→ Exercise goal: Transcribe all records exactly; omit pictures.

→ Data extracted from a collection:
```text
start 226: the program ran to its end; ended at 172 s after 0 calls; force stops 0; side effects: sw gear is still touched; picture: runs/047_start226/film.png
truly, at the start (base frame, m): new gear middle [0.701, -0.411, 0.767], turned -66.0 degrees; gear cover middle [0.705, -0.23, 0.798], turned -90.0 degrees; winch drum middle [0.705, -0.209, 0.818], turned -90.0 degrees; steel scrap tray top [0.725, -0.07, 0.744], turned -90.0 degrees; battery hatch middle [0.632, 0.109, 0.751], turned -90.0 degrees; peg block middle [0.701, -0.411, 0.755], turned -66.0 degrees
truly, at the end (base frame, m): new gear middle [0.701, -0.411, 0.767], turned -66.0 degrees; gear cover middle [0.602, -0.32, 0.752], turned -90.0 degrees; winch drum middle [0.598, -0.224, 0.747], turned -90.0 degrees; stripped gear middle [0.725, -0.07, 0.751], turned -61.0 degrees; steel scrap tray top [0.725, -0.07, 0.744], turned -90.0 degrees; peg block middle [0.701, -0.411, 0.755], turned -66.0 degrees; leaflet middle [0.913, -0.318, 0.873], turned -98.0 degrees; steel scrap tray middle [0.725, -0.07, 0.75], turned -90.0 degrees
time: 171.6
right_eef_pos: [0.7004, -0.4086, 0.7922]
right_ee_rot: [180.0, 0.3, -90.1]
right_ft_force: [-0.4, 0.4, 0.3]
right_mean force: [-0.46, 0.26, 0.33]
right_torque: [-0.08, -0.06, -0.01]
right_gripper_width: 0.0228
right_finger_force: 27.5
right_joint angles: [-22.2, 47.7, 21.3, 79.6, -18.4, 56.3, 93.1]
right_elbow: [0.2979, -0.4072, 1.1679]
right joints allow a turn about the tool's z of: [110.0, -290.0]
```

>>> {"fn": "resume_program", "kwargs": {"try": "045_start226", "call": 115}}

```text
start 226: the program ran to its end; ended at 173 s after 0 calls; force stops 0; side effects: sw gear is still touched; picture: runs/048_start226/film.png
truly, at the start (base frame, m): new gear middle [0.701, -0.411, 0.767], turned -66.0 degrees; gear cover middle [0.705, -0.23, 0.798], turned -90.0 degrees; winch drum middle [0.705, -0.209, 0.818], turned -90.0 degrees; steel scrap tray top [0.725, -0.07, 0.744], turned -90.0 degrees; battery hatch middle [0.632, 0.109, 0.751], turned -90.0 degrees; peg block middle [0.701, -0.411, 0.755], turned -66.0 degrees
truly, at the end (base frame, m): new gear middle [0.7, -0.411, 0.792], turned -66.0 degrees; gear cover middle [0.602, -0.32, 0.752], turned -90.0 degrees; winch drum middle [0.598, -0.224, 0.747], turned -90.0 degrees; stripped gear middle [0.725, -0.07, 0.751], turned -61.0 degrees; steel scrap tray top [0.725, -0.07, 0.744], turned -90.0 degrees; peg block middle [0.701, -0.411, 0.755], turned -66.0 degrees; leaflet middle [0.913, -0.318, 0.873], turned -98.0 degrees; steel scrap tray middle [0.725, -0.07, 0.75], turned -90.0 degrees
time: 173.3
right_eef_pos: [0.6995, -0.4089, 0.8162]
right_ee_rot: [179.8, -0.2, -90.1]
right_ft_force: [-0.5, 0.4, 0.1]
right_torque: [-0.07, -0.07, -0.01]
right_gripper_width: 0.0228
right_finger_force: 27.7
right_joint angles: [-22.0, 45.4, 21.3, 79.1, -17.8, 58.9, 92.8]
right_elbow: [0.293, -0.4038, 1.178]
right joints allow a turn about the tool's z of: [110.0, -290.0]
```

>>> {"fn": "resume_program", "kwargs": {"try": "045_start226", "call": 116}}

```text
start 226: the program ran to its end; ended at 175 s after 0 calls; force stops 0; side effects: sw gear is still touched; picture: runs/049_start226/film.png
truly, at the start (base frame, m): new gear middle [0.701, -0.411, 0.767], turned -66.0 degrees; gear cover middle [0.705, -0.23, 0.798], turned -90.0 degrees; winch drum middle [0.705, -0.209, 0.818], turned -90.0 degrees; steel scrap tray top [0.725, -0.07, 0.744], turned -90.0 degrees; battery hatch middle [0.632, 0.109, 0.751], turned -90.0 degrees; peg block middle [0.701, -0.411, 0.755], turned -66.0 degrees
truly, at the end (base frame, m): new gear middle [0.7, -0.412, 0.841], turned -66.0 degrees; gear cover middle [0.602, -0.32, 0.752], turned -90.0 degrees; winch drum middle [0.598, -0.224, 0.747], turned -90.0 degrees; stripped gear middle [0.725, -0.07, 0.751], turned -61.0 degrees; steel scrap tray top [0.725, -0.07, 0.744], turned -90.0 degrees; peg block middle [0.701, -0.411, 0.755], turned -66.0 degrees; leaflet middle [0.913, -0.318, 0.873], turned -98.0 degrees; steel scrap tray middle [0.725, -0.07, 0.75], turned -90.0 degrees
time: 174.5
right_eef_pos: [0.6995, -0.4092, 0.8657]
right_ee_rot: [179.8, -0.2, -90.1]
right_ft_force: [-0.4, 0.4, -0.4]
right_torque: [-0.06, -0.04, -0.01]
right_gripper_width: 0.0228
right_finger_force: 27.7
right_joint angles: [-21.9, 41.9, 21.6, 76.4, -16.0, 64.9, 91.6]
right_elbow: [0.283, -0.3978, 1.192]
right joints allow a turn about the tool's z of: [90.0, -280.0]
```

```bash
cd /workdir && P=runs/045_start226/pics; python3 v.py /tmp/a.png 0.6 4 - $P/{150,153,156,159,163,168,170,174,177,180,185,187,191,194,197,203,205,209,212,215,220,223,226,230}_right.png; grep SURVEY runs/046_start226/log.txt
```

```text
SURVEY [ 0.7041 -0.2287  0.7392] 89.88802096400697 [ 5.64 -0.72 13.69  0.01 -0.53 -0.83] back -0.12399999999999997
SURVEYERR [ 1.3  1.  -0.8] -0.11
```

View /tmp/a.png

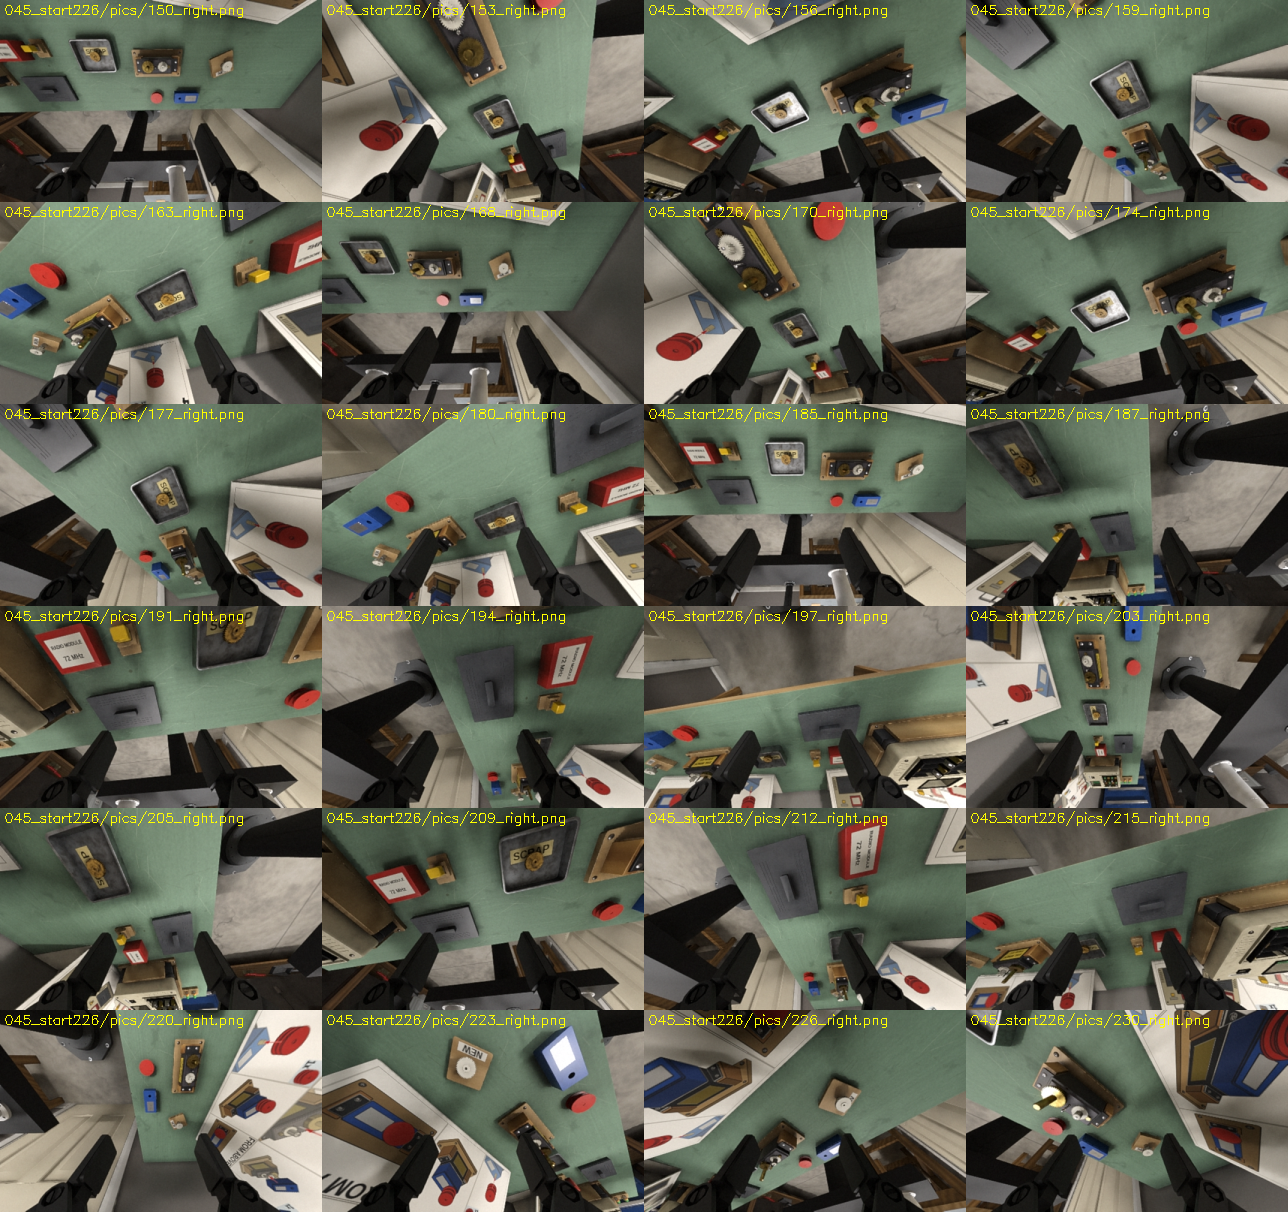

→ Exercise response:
```text
start 226: the program ran to its end; ended at 172 s after 0 calls; force stops 0; side effects: sw gear is still touched; picture: runs/047_start226/film.png
truly, at the start (base frame, m): new gear middle [0.701, -0.411, 0.767], turned -66.0 degrees; gear cover middle [0.705, -0.23, 0.798], turned -90.0 degrees; winch drum middle [0.705, -0.209, 0.818], turned -90.0 degrees; steel scrap tray top [0.725, -0.07, 0.744], turned -90.0 degrees; battery hatch middle [0.632, 0.109, 0.751], turned -90.0 degrees; peg block middle [0.701, -0.411, 0.755], turned -66.0 degrees
truly, at the end (base frame, m): new gear middle [0.701, -0.411, 0.767], turned -66.0 degrees; gear cover middle [0.602, -0.32, 0.752], turned -90.0 degrees; winch drum middle [0.598, -0.224, 0.747], turned -90.0 degrees; stripped gear middle [0.725, -0.07, 0.751], turned -61.0 degrees; steel scrap tray top [0.725, -0.07, 0.744], turned -90.0 degrees; peg block middle [0.701, -0.411, 0.755], turned -66.0 degrees; leaflet middle [0.913, -0.318, 0.873], turned -98.0 degrees; steel scrap tray middle [0.725, -0.07, 0.75], turned -90.0 degrees
time: 171.6
right_eef_pos: [0.7004, -0.4086, 0.7922]
right_ee_rot: [180.0, 0.3, -90.1]
right_ft_force: [-0.4, 0.4, 0.3]
right_mean force: [-0.46, 0.26, 0.33]
right_torque: [-0.08, -0.06, -0.01]
right_gripper_width: 0.0228
right_finger_force: 27.5
right_joint angles: [-22.2, 47.7, 21.3, 79.6, -18.4, 56.3, 93.1]
right_elbow: [0.2979, -0.4072, 1.1679]
right joints allow a turn about the tool's z of: [110.0, -290.0]
```

>>> {"fn": "resume_program", "kwargs": {"try": "045_start226", "call": 115}}

```text
start 226: the program ran to its end; ended at 173 s after 0 calls; force stops 0; side effects: sw gear is still touched; picture: runs/048_start226/film.png
truly, at the start (base frame, m): new gear middle [0.701, -0.411, 0.767], turned -66.0 degrees; gear cover middle [0.705, -0.23, 0.798], turned -90.0 degrees; winch drum middle [0.705, -0.209, 0.818], turned -90.0 degrees; steel scrap tray top [0.725, -0.07, 0.744], turned -90.0 degrees; battery hatch middle [0.632, 0.109, 0.751], turned -90.0 degrees; peg block middle [0.701, -0.411, 0.755], turned -66.0 degrees
truly, at the end (base frame, m): new gear middle [0.7, -0.411, 0.792], turned -66.0 degrees; gear cover middle [0.602, -0.32, 0.752], turned -90.0 degrees; winch drum middle [0.598, -0.224, 0.747], turned -90.0 degrees; stripped gear middle [0.725, -0.07, 0.751], turned -61.0 degrees; steel scrap tray top [0.725, -0.07, 0.744], turned -90.0 degrees; peg block middle [0.701, -0.411, 0.755], turned -66.0 degrees; leaflet middle [0.913, -0.318, 0.873], turned -98.0 degrees; steel scrap tray middle [0.725, -0.07, 0.75], turned -90.0 degrees
time: 173.3
right_eef_pos: [0.6995, -0.4089, 0.8162]
right_ee_rot: [179.8, -0.2, -90.1]
right_ft_force: [-0.5, 0.4, 0.1]
right_torque: [-0.07, -0.07, -0.01]
right_gripper_width: 0.0228
right_finger_force: 27.7
right_joint angles: [-22.0, 45.4, 21.3, 79.1, -17.8, 58.9, 92.8]
right_elbow: [0.293, -0.4038, 1.178]
right joints allow a turn about the tool's z of: [110.0, -290.0]
```

>>> {"fn": "resume_program", "kwargs": {"try": "045_start226", "call": 116}}

```text
start 226: the program ran to its end; ended at 175 s after 0 calls; force stops 0; side effects: sw gear is still touched; picture: runs/049_start226/film.png
truly, at the start (base frame, m): new gear middle [0.701, -0.411, 0.767], turned -66.0 degrees; gear cover middle [0.705, -0.23, 0.798], turned -90.0 degrees; winch drum middle [0.705, -0.209, 0.818], turned -90.0 degrees; steel scrap tray top [0.725, -0.07, 0.744], turned -90.0 degrees; battery hatch middle [0.632, 0.109, 0.751], turned -90.0 degrees; peg block middle [0.701, -0.411, 0.755], turned -66.0 degrees
truly, at the end (base frame, m): new gear middle [0.7, -0.412, 0.841], turned -66.0 degrees; gear cover middle [0.602, -0.32, 0.752], turned -90.0 degrees; winch drum middle [0.598, -0.224, 0.747], turned -90.0 degrees; stripped gear middle [0.725, -0.07, 0.751], turned -61.0 degrees; steel scrap tray top [0.725, -0.07, 0.744], turned -90.0 degrees; peg block middle [0.701, -0.411, 0.755], turned -66.0 degrees; leaflet middle [0.913, -0.318, 0.873], turned -98.0 degrees; steel scrap tray middle [0.725, -0.07, 0.75], turned -90.0 degrees
time: 174.5
right_eef_pos: [0.6995, -0.4092, 0.8657]
right_ee_rot: [179.8, -0.2, -90.1]
right_ft_force: [-0.4, 0.4, -0.4]
right_torque: [-0.06, -0.04, -0.01]
right_gripper_width: 0.0228
right_finger_force: 27.7
right_joint angles: [-21.9, 41.9, 21.6, 76.4, -16.0, 64.9, 91.6]
right_elbow: [0.283, -0.3978, 1.192]
right joints allow a turn about the tool's z of: [90.0, -280.0]
```

```bash
cd /workdir && P=runs/045_start226/pics; python3 v.py /tmp/a.png 0.6 4 - $P/{150,153,156,159,163,168,170,174,177,180,185,187,191,194,197,203,205,209,212,215,220,223,226,230}_right.png; grep SURVEY runs/046_start226/log.txt
```

```text
SURVEY [ 0.7041 -0.2287  0.7392] 89.88802096400697 [ 5.64 -0.72 13.69  0.01 -0.53 -0.83] back -0.12399999999999997
SURVEYERR [ 1.3  1.  -0.8] -0.11
```

View /tmp/a.png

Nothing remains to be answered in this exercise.